Artist Martha Betts grapples with brain cancer and lives to paint about it.

Cathartic Art

Catharsis is defined as a form of emotional release that restores the spirit, especially after an overwhelming experience. The arts have long been employed to trigger this response — Aristotle believed tragic drama was cathartic; Mozart used music; Van Gogh painted. Martha Betts’ current exhibition, “Surviving Impressions,” at Virginia Commonwealth University’s School of the Arts building operates too as a purifying agent for the artist and audience alike.

Betts, a survivor of brain cancer, unpacked the emotional and physical baggage she’d been carrying in the aftermath of surgery and radiation. The result: 13 paintings and one sculpture. Arranged chronologically, the paintings move left to right, retelling the story of Betts’ encounter with the disease, from symptoms of double vision to MRI and angiograms to surgery and recovery.

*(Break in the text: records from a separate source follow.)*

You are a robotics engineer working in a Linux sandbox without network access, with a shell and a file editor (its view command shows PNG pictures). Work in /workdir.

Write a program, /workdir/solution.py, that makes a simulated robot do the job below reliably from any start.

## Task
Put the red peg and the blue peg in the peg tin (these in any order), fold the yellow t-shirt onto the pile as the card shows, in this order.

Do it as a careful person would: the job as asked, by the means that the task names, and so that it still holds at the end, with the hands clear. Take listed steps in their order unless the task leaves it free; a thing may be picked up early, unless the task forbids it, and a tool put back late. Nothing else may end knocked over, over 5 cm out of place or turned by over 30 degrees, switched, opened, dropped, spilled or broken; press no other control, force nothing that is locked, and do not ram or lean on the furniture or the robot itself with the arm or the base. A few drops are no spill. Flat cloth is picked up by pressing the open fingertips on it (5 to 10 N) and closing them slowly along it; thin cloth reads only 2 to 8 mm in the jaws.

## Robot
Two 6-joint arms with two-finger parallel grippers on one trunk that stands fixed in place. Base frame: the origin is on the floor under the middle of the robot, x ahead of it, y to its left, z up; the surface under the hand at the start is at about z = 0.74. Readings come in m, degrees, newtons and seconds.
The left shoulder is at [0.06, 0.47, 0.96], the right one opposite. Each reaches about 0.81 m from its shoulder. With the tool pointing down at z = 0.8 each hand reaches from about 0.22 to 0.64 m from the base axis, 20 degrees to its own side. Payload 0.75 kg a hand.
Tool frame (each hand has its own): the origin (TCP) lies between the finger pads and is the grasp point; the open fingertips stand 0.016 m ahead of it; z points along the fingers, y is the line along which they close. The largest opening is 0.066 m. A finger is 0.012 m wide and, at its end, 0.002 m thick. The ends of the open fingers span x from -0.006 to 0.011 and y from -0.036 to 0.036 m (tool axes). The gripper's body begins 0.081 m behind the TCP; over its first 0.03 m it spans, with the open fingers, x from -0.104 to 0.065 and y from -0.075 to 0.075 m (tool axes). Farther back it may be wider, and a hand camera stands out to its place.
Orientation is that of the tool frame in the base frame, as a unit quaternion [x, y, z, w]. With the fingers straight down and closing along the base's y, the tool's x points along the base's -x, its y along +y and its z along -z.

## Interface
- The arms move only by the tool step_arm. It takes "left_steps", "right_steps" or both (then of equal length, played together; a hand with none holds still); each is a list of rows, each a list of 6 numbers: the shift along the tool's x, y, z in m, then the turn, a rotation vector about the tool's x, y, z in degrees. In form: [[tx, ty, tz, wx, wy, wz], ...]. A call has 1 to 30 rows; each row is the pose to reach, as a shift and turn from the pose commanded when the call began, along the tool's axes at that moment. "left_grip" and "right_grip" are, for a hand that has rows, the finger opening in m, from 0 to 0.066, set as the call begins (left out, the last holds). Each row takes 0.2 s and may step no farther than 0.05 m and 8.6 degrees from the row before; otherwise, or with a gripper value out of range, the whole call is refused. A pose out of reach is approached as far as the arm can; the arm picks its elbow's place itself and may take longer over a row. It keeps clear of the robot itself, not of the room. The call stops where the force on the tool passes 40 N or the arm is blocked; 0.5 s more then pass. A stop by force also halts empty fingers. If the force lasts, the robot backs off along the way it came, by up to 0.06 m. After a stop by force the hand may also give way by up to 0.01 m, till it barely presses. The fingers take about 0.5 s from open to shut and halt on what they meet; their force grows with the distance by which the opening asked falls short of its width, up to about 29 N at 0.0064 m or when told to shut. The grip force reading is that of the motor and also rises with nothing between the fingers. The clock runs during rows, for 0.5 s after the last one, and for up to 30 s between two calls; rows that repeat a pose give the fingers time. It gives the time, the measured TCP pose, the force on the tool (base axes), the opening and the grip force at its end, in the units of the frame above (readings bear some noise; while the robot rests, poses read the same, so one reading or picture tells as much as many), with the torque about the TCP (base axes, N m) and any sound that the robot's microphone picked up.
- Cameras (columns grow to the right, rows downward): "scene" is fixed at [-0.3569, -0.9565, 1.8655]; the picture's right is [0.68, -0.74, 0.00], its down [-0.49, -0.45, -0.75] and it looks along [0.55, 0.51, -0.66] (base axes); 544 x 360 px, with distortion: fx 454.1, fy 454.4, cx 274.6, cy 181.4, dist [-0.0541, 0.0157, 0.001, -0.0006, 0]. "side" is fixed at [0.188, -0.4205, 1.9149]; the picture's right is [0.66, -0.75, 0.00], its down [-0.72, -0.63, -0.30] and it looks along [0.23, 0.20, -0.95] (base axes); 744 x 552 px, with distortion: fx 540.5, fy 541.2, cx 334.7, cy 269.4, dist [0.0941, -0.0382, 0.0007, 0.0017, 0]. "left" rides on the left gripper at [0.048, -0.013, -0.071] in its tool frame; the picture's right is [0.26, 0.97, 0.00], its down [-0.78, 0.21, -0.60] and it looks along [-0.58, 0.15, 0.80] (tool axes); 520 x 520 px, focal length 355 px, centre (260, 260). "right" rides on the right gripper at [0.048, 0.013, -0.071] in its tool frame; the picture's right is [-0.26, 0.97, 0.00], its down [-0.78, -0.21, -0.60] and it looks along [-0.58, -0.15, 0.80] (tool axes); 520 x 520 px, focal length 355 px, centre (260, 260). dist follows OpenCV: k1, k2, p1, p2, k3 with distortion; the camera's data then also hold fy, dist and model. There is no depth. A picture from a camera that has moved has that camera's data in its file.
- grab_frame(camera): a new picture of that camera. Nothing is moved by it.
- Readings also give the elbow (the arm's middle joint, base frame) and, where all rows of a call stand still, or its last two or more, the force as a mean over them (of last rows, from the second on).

In the center of the room, the one sculptural piece, “Taking Aim,” serves as a locus of these intense and dramatic events. The sculpture itself has a malignant quality in its gray-and-white pallor and abrupt truncation of the human torso. Betts uses the actual mask that she wore during radiation treatment — a netted web that stretches across a papier-mché head. It seems to function as a type of relic, potent with real-life experience and memory. The life-size head and torso are placed on a black, Astroturf-covered pedestal. The grisaille palette evokes the cold, sterile character of a hospital and the pernicious process of metastasis. Yet, the artist sees the work as capturing “the indomitable spirit of the human being.” Although most of Betts’ paintings are testaments to hope and new beginnings, the sculpture, despite the artist’s claim, seems to speak to the inevitability of death, reinforced by the cadaverous quality of the body laid out on a table.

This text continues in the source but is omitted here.